Coastal flooding is predominantly caused by storm surges that accompany hurricanes and other storms that push large seawater domes toward the shore. Storm surge can cause deaths, widespread infrastructure damage, and severe beach erosion. Storm-related rainfall can also cause inland flooding and is responsible for more than half of the deaths associated with tropical storms. Climate change affects coastal flooding through sea level rise and storm surge, and increases in heavy rainfall during storms.
Increasingly, humanity is also adding to weather-related factors, as human-induced warming increases heavy downpours, causes more extensive storm surges due to sea level rise, and leads to more rapid spring snowmelt.
Worldwide, from 1980 to 2009, floods caused more than 500,000 deaths and affected more than 2.8 billion people. In the United States, floods caused 4,586 deaths from 1959 to 2005 while property and crop damage averaged nearly 8 billion dollars per year (in 2011 dollars) over 1981 through 2011. The risks from future floods are significant, given expanded development in coastal areas and floodplains, unabated urbanization, land-use changes, and human-induced climate change.

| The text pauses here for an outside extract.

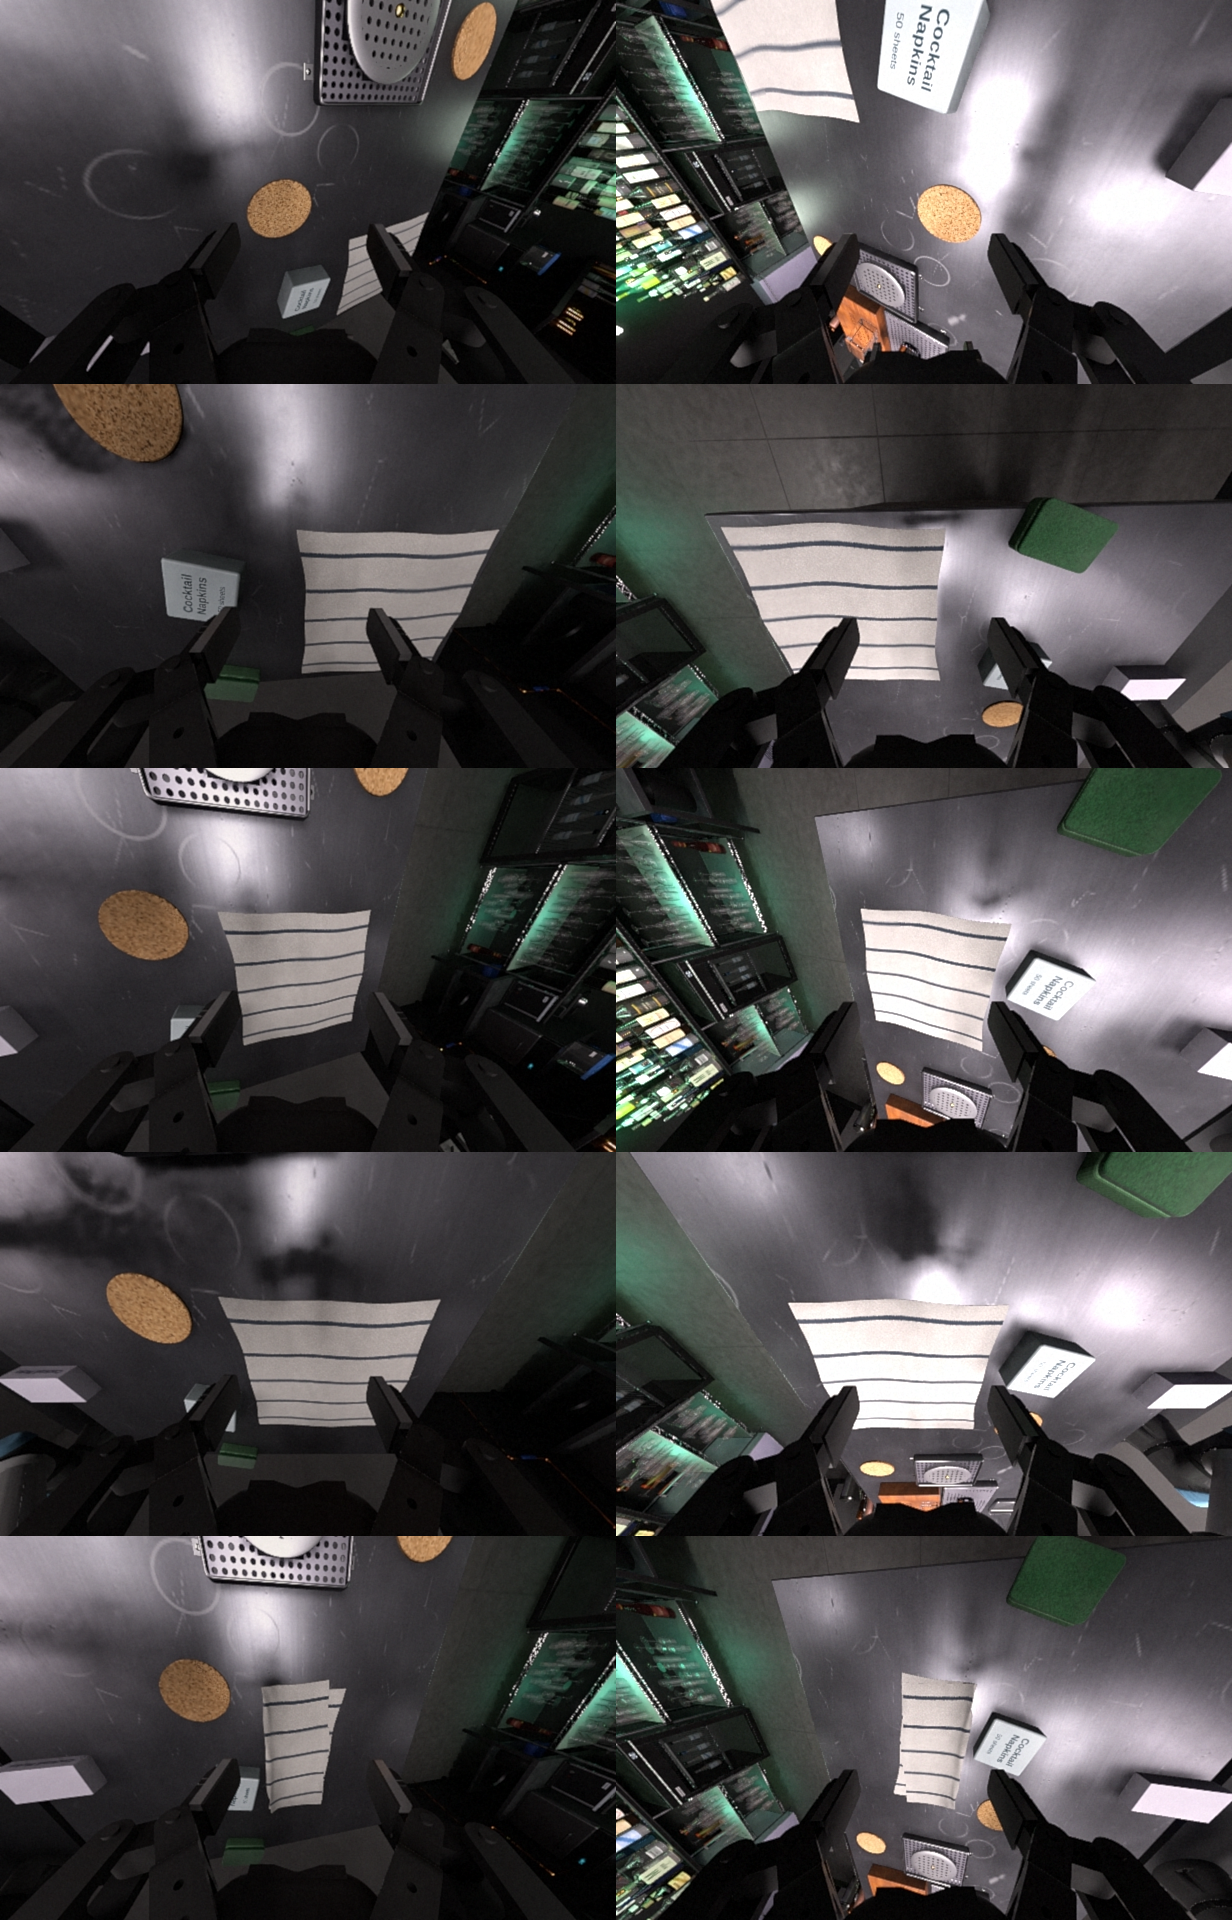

There has been a substantial increase in most measures of Atlantic hurricane activity since the early 1980s, the period during which high quality satellite data are available.,, These include measures of intensity, frequency, and duration as well as the number of strongest (Category 4 and 5) storms. The recent increases in activity are linked, in part, to higher sea surface temperatures in the region that Atlantic hurricanes form in and move through. Numerous factors have been shown to influence these local sea surface temperatures, including natural variability, human-induced emissions of heat-trapping gases, and particulate pollution. Quantifying the relative contributions of natural and human-caused factors is an active focus of research.
Storm surges reach farther inland as they ride on top of sea levels that are higher due to warming.
Hurricane development, however, is influenced by more than just sea surface temperature. How hurricanes develop also depends on how the local atmosphere responds to changes in local sea surface temperatures, and this atmospheric response depends critically on the cause of the change., For example, the atmosphere responds differently when local sea surface temperatures increase due to a local decrease of particulate pollution that allows more sunlight through to warm the ocean, versus when sea surface temperatures increase more uniformly around the world due to increased amounts of human-caused heat-trapping gases.
By late this century, models, on average, project an increase in the number of the strongest (Category 4 and 5) hurricanes. Models also project greater rainfall rates in hurricanes in a warmer climate, with increases of about 20% averaged near the center of hurricanes.
F. Change in Other Storms
Winter storms have increased in frequency and intensity since the 1950s, and their tracks have shifted northward over the United States., Other trends in severe storms, including the intensity and frequency of tornadoes, hail, and damaging thunderstorm winds, are uncertain and are being studied intensively. There has been a sizable upward trend in the number of storms causing large financial and other losses. However, there are societal contributions to this trend, such as increases in population and wealth.